Gonzalo Garcia intentó reaccionar con cambios estructurales: D. de Almeida (IN) por N. Skoko (OUT) al 64’ para refrescar la mediapunta, y doble sustitución al 75’ con A. Sanyang (IN) por Šimun Hrgović (OUT) y A. Guram (IN) por R. Brajkovic (OUT), buscando piernas nuevas en banda y en el carril central. Sin embargo, la secuencia de sustituciones de Žilina fue más coherente con el contexto del partido: F. Bzdyl (IN) por M. Kacer (OUT) y M. Fasko (IN) por F. Kosa (OUT) al 66’ añadieron energía y profundidad, mientras S. Datko (IN) por P. Ilko (OUT) al 72’ dio frescura al frente de ataque. Finalmente, la entrada de A. Florea (IN) por X. Adang (OUT) al 82’ reconfiguró el centro del campo con un perfil más creativo.

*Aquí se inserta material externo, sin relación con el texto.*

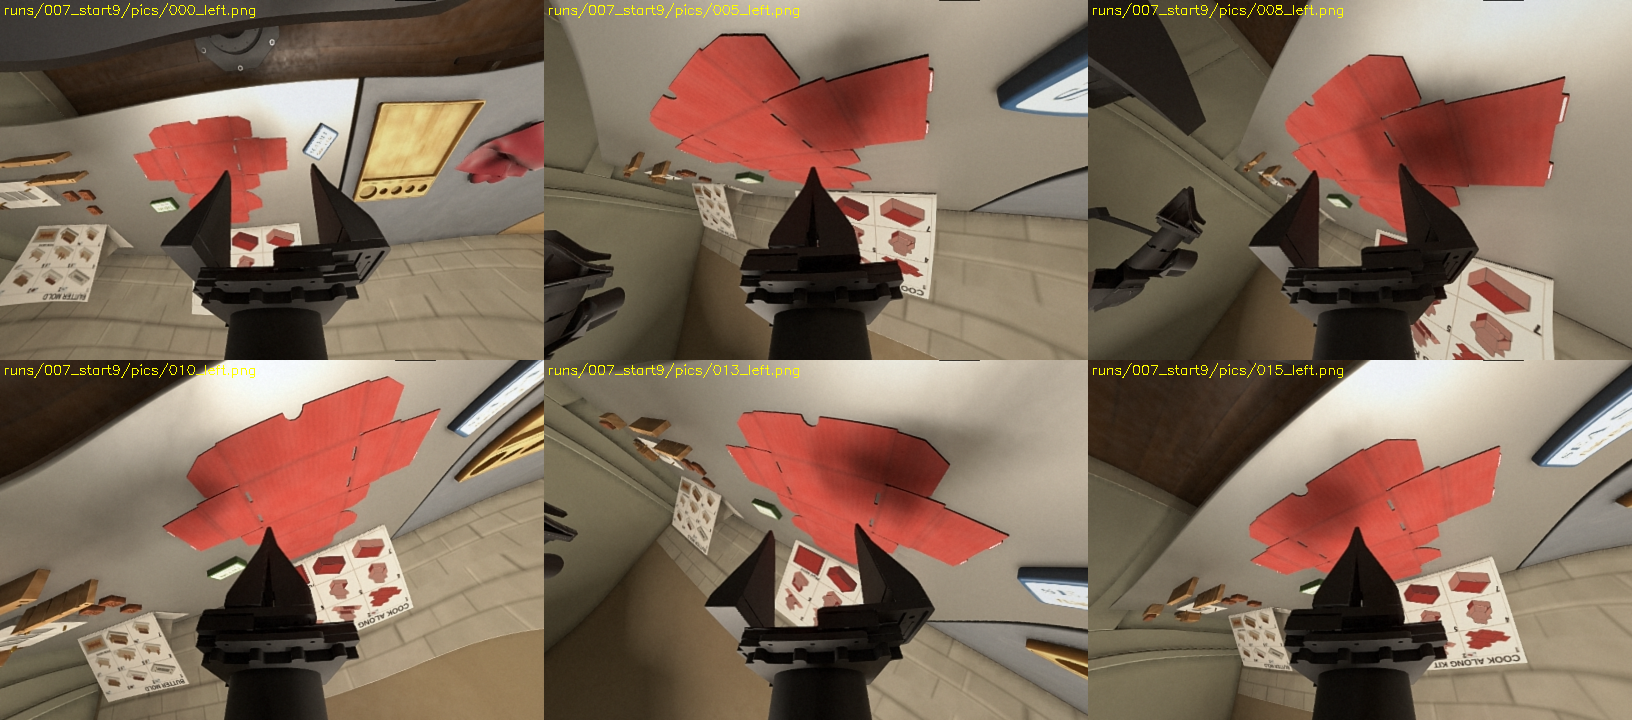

La disciplina también dibuja la evolución del encuentro. Žilina vio dos amarillas en la segunda parte: Xavier Adang al 67’ por “Persistent fouling”, señal de que el doble pivote local tuvo que cortar varias transiciones de Hajduk, y Andrei Florea al 90+2’ por “Foul”, ya en un tramo de máxima tensión. En Hajduk, las dos amarillas llegaron en la primera mitad (Hrgović 21’, Van Hoorenbeeck 30’, ambas por “Foul”), reflejando una presión agresiva que se fue diluyendo con el paso de los minutos. El reparto final de tarjetas fue equilibrado (Žilina: 2, HNK Hajduk Split: 2, total: 4), pero con momentos del partido bien diferenciados: primero la dureza croata para imponer su plan, luego las faltas tácticas eslovacas para sostener la remontada.
El 2-1 definitivo nace de la insistencia de Žilina en cargar sobre la línea defensiva visitante. En el 90’, un balón comprometido terminó en autogol de D. Melnjak, acreditado para Žilina al tratarse de un gol en propia puerta del lateral de Hajduk. No hay registro de penaltis ni de tiempo extra, de modo que la remontada se consuma en los 90 minutos reglamentarios. Sin datos numéricos de posesión, tiros o pases, el patrón táctico se deduce claramente de la secuencia de eventos: Hajduk más estructurado y eficaz en la primera parte, Žilina mucho más vertical, profundo y agresivo tras el descanso, apoyado en una batería de cambios bien dirigidos.
En términos de eliminatoria, este 2-1 en casa deja a Žilina con una ventaja mínima pero valiosa antes del viaje a Split. Desde la pizarra, la gran cuestión será si el 3-4-3 de Stano, tan dominante en la segunda parte, puede sostenerse a domicilio frente a un 4-2-3-1 de Hajduk que, cuando está fresco y ordenado, ya demostró ser capaz de castigar los espacios a la espalda de los carrileros eslovacos.